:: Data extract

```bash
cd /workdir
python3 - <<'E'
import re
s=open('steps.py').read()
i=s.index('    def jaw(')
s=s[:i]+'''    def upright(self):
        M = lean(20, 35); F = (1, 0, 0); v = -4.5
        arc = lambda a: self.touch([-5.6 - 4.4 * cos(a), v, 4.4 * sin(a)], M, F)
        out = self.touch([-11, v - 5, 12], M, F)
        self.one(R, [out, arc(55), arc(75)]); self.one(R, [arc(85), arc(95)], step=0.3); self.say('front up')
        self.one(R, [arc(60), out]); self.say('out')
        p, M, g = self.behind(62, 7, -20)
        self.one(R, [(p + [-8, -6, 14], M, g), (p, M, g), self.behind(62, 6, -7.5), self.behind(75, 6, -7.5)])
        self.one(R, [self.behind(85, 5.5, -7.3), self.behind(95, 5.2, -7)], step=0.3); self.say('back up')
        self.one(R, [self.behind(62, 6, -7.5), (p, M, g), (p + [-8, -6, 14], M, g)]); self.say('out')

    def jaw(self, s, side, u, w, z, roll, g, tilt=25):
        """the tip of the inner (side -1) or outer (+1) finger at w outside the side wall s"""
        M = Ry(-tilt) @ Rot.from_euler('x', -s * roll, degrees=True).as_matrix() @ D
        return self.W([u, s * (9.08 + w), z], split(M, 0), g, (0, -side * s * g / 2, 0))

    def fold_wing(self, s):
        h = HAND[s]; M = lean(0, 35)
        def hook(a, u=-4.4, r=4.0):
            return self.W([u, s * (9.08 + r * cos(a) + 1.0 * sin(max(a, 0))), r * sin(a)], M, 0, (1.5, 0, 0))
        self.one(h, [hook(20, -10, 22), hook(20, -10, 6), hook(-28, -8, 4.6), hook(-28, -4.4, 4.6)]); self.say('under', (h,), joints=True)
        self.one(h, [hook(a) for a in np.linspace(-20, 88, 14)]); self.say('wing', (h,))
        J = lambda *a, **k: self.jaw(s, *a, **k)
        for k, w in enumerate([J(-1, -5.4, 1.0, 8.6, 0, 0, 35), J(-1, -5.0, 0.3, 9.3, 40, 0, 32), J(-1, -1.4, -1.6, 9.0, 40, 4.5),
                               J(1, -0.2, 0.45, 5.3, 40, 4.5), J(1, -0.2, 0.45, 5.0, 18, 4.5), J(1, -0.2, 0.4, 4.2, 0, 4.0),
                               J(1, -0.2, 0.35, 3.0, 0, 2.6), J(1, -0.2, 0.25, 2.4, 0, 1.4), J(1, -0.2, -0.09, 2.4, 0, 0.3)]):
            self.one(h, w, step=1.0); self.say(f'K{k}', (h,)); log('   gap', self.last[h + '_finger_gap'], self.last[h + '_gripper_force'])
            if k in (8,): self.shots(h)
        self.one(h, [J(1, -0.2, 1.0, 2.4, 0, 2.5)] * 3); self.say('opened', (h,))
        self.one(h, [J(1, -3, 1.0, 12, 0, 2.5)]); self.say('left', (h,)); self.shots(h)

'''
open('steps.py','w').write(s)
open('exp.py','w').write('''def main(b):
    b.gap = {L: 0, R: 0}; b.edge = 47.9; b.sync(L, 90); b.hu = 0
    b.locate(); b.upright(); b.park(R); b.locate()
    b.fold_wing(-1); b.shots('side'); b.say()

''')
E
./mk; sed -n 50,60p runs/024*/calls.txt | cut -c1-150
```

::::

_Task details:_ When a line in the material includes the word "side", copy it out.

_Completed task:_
    def jaw(self, s, side, u, w, z, roll, g, tilt=25):
        """the tip of the inner (side -1) or outer (+1) finger at w outside the side wall s"""
        return self.W([u, s * (9.08 + w), z], split(M, 0), g, (0, -side * s * g / 2, 0))
    b.fold_wing(-1); b.shots('side'); b.say()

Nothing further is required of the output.